Distributed key-value database

etcd is a key-value database commonly deployed with distributed systems. The software is used by Kubernetes. It is written in the Go programming language and published under the Apache License 2.0.

== History ==
etcd was originally developed as part of the CoreOS project, it was first announced in June of 2013. It was later donated to the Cloud Native Computing Foundation (CNCF).
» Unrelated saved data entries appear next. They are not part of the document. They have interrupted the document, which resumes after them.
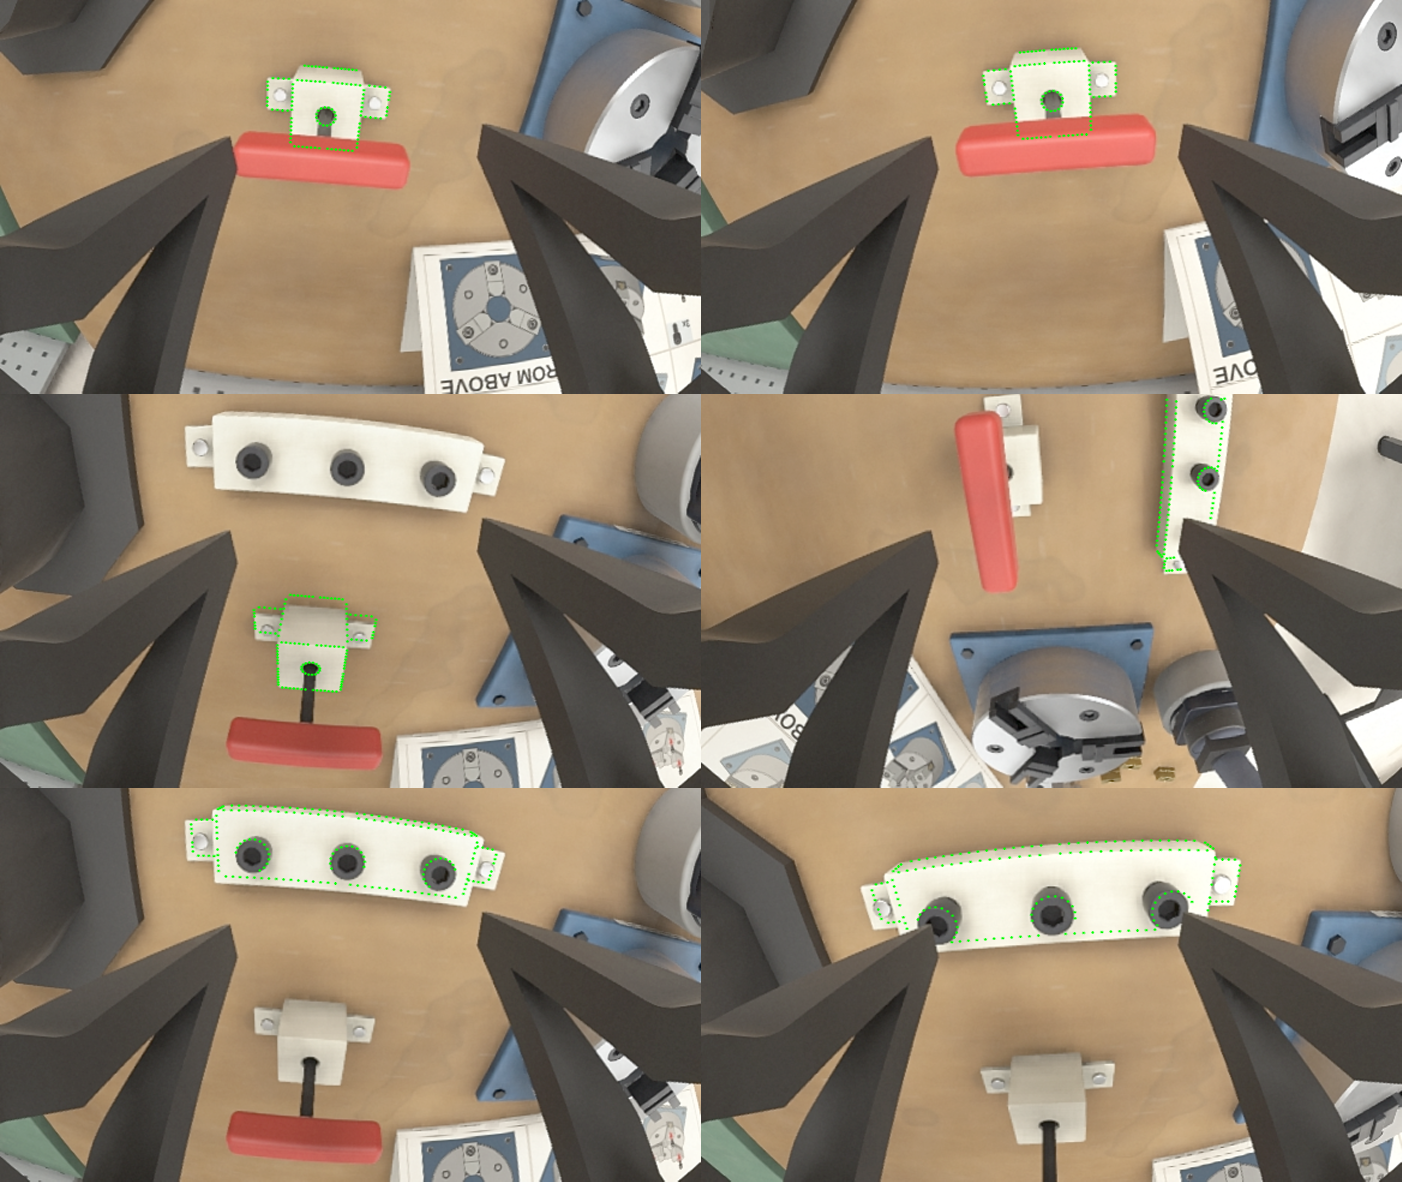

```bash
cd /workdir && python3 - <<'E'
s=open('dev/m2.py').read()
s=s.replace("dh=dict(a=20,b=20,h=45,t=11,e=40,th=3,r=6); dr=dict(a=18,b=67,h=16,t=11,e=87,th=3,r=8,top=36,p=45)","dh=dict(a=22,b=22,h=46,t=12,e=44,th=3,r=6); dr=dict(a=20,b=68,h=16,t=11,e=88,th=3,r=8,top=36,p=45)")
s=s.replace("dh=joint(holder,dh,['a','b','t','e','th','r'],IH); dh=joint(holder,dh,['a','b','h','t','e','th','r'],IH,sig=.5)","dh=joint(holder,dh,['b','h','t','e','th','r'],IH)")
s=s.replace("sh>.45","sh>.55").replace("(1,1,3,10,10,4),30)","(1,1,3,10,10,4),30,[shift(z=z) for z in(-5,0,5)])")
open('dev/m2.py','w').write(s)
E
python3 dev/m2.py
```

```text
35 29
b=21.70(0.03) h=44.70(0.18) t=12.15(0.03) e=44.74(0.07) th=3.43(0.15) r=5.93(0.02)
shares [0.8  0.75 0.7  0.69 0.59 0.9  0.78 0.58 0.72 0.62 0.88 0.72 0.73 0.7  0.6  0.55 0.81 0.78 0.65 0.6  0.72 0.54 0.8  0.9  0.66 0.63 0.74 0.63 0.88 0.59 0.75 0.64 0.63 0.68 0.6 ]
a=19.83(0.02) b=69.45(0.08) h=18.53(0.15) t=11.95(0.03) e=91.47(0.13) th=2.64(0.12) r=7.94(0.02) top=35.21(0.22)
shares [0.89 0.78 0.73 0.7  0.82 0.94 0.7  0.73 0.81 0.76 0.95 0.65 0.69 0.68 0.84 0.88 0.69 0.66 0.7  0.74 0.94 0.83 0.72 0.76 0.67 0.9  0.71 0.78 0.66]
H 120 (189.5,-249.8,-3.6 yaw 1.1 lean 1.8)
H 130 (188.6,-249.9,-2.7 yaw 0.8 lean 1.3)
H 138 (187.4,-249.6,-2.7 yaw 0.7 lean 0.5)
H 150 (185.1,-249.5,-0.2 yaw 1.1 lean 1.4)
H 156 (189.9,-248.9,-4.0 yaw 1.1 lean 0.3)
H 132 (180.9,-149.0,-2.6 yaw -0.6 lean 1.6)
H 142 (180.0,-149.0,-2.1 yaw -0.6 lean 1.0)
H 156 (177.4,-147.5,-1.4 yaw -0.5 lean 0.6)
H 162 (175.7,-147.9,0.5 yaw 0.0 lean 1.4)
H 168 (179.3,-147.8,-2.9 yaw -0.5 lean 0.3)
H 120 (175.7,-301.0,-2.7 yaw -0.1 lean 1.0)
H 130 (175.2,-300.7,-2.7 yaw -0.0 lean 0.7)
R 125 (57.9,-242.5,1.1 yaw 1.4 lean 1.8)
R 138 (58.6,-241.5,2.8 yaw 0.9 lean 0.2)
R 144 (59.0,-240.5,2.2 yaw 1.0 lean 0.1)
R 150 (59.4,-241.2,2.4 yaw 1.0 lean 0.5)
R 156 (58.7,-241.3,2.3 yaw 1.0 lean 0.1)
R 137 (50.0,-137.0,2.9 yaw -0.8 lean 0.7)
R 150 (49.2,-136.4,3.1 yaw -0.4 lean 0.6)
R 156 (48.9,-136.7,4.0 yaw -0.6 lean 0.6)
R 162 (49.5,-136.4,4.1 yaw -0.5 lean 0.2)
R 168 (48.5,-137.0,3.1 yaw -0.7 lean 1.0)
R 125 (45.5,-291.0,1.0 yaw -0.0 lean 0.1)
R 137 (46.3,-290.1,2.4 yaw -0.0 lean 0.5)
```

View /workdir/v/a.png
It became a CNCF incubating project in December 2018, and graduated in November of 2020. At the time, the maintainer team consisted of 10 members, including: Amazon, Google Cloud, IBM, Alibaba, and Red Hat. As of 2018, all 32 of the CFNFs Kubernetes compliant distributions and platforms used etcd as their datastore.

According to a 2024 report by the CNCF, the project had over 3300 contributors and at least 450 contributing companies.

The first stable version of etcd, v2.0.0, was released on January 28, 2015. v3.0.0 was released on June 30, 2016.

== Name ==

The name "etcd" is derived from the Unix convention of storing system configuration files in the /etc directory, which applies to a single system, etcd stores configurations for a distributed system, hence the appended "d" standing for "distributed".

== Architecture ==
The software consists of three executables:

- etcd
- etcdctl
- etcdutl

On particular database entries, locks can be set to prevent writing by other entities while it is being used. It uses the raft consensus algorithm.

Etcd was initially inspired by Chubby, a distributed lock manager developed Google in 2006, as well as Apache ZooKeeper.

==Features==

It supports TLS/SSL encryption, exposes a client-facing gRPC API, and supports multiversion concurrency control, and runtime cluster membership reconfiguration.

The official IANA assigned ports for etcd are TCP 2379/2380.

== Users ==

Etcd is used to store cluster data by default for most Kubernetes implementations, like AWS EKS. One notable exception being Google Kubernetes Engine, whose control-plane datastore was migrated from etcd to a Spanner-based store in 2024, while preserving etcd compatibility.

Kubernetes also depends on the etcd API to communicate with its datastore, meaning that all storage backends used by it are required to support the etcd API.